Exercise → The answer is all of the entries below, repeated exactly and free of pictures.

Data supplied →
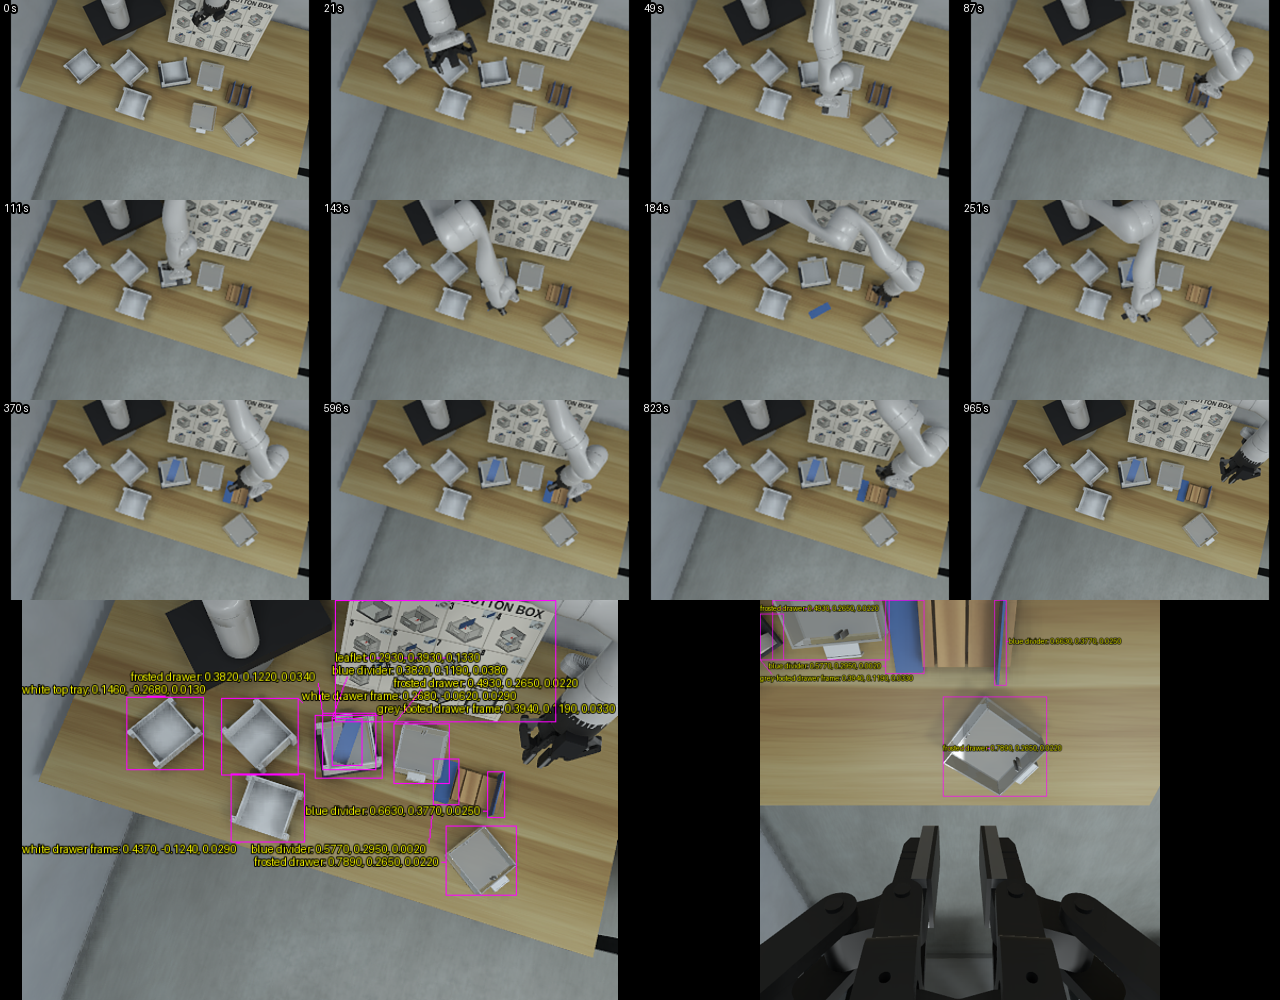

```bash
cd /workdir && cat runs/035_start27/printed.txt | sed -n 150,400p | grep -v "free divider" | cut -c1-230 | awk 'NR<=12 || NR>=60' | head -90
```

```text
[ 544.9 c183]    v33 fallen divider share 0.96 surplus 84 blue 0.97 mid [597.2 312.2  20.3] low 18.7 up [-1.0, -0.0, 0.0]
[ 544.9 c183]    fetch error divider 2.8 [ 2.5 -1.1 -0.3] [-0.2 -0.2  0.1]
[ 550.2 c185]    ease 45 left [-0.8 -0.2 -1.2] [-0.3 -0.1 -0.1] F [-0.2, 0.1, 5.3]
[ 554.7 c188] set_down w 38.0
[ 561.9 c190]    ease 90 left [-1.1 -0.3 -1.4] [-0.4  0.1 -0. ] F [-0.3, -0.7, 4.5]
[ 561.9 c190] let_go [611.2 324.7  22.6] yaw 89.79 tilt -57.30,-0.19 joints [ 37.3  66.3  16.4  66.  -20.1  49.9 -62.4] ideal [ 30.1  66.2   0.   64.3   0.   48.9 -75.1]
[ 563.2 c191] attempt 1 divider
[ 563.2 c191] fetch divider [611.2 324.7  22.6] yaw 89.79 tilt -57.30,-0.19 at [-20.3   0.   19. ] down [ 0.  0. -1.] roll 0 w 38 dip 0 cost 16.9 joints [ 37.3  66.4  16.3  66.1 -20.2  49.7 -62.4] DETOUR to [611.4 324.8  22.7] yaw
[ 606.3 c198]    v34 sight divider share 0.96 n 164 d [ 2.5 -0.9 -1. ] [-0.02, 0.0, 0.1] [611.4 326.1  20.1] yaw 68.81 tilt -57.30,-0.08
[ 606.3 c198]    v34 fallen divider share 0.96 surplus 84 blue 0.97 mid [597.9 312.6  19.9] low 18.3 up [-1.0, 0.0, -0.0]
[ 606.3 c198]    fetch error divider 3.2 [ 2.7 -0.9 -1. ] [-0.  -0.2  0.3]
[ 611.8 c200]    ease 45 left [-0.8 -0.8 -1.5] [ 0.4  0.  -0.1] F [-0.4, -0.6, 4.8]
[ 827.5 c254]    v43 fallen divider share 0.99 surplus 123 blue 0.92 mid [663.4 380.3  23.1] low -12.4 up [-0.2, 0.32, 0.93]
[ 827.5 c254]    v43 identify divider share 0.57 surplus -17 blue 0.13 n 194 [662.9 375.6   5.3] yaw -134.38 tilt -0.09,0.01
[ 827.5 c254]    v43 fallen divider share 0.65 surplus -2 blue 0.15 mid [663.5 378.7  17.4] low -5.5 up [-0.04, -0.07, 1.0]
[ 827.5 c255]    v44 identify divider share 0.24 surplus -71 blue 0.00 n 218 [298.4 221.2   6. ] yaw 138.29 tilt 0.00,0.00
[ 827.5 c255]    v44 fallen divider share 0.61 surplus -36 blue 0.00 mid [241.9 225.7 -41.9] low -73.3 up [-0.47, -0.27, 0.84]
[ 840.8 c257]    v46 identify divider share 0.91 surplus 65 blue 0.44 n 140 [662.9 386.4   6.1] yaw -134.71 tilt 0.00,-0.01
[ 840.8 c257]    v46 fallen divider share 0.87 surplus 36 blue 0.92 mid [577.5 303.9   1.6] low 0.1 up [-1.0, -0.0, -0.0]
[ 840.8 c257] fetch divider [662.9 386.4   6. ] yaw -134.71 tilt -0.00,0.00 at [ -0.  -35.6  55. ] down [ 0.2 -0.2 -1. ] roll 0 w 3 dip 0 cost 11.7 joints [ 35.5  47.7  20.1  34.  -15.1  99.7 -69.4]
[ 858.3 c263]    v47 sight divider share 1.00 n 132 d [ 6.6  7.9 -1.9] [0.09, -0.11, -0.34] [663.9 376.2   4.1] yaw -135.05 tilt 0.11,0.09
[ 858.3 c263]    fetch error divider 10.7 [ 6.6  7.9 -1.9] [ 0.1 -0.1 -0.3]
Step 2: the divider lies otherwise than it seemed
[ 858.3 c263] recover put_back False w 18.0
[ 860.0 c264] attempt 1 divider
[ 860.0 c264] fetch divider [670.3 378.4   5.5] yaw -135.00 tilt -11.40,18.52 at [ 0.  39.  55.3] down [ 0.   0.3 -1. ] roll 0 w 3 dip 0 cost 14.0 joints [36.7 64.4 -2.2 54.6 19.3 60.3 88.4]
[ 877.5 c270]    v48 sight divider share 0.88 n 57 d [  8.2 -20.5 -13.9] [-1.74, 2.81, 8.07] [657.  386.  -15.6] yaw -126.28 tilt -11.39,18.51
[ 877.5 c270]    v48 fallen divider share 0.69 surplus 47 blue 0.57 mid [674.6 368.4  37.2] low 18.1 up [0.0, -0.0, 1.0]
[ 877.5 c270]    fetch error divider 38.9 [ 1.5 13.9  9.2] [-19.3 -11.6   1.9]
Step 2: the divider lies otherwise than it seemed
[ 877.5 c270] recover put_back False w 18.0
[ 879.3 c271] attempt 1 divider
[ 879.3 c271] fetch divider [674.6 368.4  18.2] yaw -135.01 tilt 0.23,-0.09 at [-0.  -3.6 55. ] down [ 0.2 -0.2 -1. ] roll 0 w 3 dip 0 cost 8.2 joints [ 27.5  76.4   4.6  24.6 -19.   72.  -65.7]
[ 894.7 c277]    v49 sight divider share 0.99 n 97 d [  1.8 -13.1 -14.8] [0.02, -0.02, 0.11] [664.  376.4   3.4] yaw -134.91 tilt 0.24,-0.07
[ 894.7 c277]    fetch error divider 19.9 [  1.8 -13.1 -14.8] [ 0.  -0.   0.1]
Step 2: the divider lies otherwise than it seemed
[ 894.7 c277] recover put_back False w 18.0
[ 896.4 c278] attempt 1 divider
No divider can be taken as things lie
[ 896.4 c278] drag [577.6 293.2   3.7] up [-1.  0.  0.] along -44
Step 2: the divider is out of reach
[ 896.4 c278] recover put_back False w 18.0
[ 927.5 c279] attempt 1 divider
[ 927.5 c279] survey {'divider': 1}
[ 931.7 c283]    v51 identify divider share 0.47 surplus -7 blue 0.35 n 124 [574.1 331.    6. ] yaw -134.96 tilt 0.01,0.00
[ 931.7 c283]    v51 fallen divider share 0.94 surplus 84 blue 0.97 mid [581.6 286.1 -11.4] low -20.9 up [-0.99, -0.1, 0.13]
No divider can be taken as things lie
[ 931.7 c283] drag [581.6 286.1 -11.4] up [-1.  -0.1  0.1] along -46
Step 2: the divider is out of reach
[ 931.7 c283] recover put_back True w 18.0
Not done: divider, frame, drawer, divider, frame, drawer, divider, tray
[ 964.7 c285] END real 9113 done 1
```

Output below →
```bash
cd /workdir && cat runs/035_start27/printed.txt | sed -n 150,400p | grep -v "free divider" | cut -c1-230 | awk 'NR<=12 || NR>=60' | head -90
```

```text
[ 544.9 c183]    v33 fallen divider share 0.96 surplus 84 blue 0.97 mid [597.2 312.2  20.3] low 18.7 up [-1.0, -0.0, 0.0]
[ 544.9 c183]    fetch error divider 2.8 [ 2.5 -1.1 -0.3] [-0.2 -0.2  0.1]
[ 550.2 c185]    ease 45 left [-0.8 -0.2 -1.2] [-0.3 -0.1 -0.1] F [-0.2, 0.1, 5.3]
[ 554.7 c188] set_down w 38.0
[ 561.9 c190]    ease 90 left [-1.1 -0.3 -1.4] [-0.4  0.1 -0. ] F [-0.3, -0.7, 4.5]
[ 561.9 c190] let_go [611.2 324.7  22.6] yaw 89.79 tilt -57.30,-0.19 joints [ 37.3  66.3  16.4  66.  -20.1  49.9 -62.4] ideal [ 30.1  66.2   0.   64.3   0.   48.9 -75.1]
[ 563.2 c191] attempt 1 divider
[ 563.2 c191] fetch divider [611.2 324.7  22.6] yaw 89.79 tilt -57.30,-0.19 at [-20.3   0.   19. ] down [ 0.  0. -1.] roll 0 w 38 dip 0 cost 16.9 joints [ 37.3  66.4  16.3  66.1 -20.2  49.7 -62.4] DETOUR to [611.4 324.8  22.7] yaw
[ 606.3 c198]    v34 sight divider share 0.96 n 164 d [ 2.5 -0.9 -1. ] [-0.02, 0.0, 0.1] [611.4 326.1  20.1] yaw 68.81 tilt -57.30,-0.08
[ 606.3 c198]    v34 fallen divider share 0.96 surplus 84 blue 0.97 mid [597.9 312.6  19.9] low 18.3 up [-1.0, 0.0, -0.0]
[ 606.3 c198]    fetch error divider 3.2 [ 2.7 -0.9 -1. ] [-0.  -0.2  0.3]
[ 611.8 c200]    ease 45 left [-0.8 -0.8 -1.5] [ 0.4  0.  -0.1] F [-0.4, -0.6, 4.8]
[ 827.5 c254]    v43 fallen divider share 0.99 surplus 123 blue 0.92 mid [663.4 380.3  23.1] low -12.4 up [-0.2, 0.32, 0.93]
[ 827.5 c254]    v43 identify divider share 0.57 surplus -17 blue 0.13 n 194 [662.9 375.6   5.3] yaw -134.38 tilt -0.09,0.01
[ 827.5 c254]    v43 fallen divider share 0.65 surplus -2 blue 0.15 mid [663.5 378.7  17.4] low -5.5 up [-0.04, -0.07, 1.0]
[ 827.5 c255]    v44 identify divider share 0.24 surplus -71 blue 0.00 n 218 [298.4 221.2   6. ] yaw 138.29 tilt 0.00,0.00
[ 827.5 c255]    v44 fallen divider share 0.61 surplus -36 blue 0.00 mid [241.9 225.7 -41.9] low -73.3 up [-0.47, -0.27, 0.84]
[ 840.8 c257]    v46 identify divider share 0.91 surplus 65 blue 0.44 n 140 [662.9 386.4   6.1] yaw -134.71 tilt 0.00,-0.01
[ 840.8 c257]    v46 fallen divider share 0.87 surplus 36 blue 0.92 mid [577.5 303.9   1.6] low 0.1 up [-1.0, -0.0, -0.0]
[ 840.8 c257] fetch divider [662.9 386.4   6. ] yaw -134.71 tilt -0.00,0.00 at [ -0.  -35.6  55. ] down [ 0.2 -0.2 -1. ] roll 0 w 3 dip 0 cost 11.7 joints [ 35.5  47.7  20.1  34.  -15.1  99.7 -69.4]
[ 858.3 c263]    v47 sight divider share 1.00 n 132 d [ 6.6  7.9 -1.9] [0.09, -0.11, -0.34] [663.9 376.2   4.1] yaw -135.05 tilt 0.11,0.09
[ 858.3 c263]    fetch error divider 10.7 [ 6.6  7.9 -1.9] [ 0.1 -0.1 -0.3]
Step 2: the divider lies otherwise than it seemed
[ 858.3 c263] recover put_back False w 18.0
[ 860.0 c264] attempt 1 divider
[ 860.0 c264] fetch divider [670.3 378.4   5.5] yaw -135.00 tilt -11.40,18.52 at [ 0.  39.  55.3] down [ 0.   0.3 -1. ] roll 0 w 3 dip 0 cost 14.0 joints [36.7 64.4 -2.2 54.6 19.3 60.3 88.4]
[ 877.5 c270]    v48 sight divider share 0.88 n 57 d [  8.2 -20.5 -13.9] [-1.74, 2.81, 8.07] [657.  386.  -15.6] yaw -126.28 tilt -11.39,18.51
[ 877.5 c270]    v48 fallen divider share 0.69 surplus 47 blue 0.57 mid [674.6 368.4  37.2] low 18.1 up [0.0, -0.0, 1.0]
[ 877.5 c270]    fetch error divider 38.9 [ 1.5 13.9  9.2] [-19.3 -11.6   1.9]
Step 2: the divider lies otherwise than it seemed
[ 877.5 c270] recover put_back False w 18.0
[ 879.3 c271] attempt 1 divider
[ 879.3 c271] fetch divider [674.6 368.4  18.2] yaw -135.01 tilt 0.23,-0.09 at [-0.  -3.6 55. ] down [ 0.2 -0.2 -1. ] roll 0 w 3 dip 0 cost 8.2 joints [ 27.5  76.4   4.6  24.6 -19.   72.  -65.7]
[ 894.7 c277]    v49 sight divider share 0.99 n 97 d [  1.8 -13.1 -14.8] [0.02, -0.02, 0.11] [664.  376.4   3.4] yaw -134.91 tilt 0.24,-0.07
[ 894.7 c277]    fetch error divider 19.9 [  1.8 -13.1 -14.8] [ 0.  -0.   0.1]
Step 2: the divider lies otherwise than it seemed
[ 894.7 c277] recover put_back False w 18.0
[ 896.4 c278] attempt 1 divider
No divider can be taken as things lie
[ 896.4 c278] drag [577.6 293.2   3.7] up [-1.  0.  0.] along -44
Step 2: the divider is out of reach
[ 896.4 c278] recover put_back False w 18.0
[ 927.5 c279] attempt 1 divider
[ 927.5 c279] survey {'divider': 1}
[ 931.7 c283]    v51 identify divider share 0.47 surplus -7 blue 0.35 n 124 [574.1 331.    6. ] yaw -134.96 tilt 0.01,0.00
[ 931.7 c283]    v51 fallen divider share 0.94 surplus 84 blue 0.97 mid [581.6 286.1 -11.4] low -20.9 up [-0.99, -0.1, 0.13]
No divider can be taken as things lie
[ 931.7 c283] drag [581.6 286.1 -11.4] up [-1.  -0.1  0.1] along -46
Step 2: the divider is out of reach
[ 931.7 c283] recover put_back True w 18.0
Not done: divider, frame, drawer, divider, frame, drawer, divider, tray
[ 964.7 c285] END real 9113 done 1
```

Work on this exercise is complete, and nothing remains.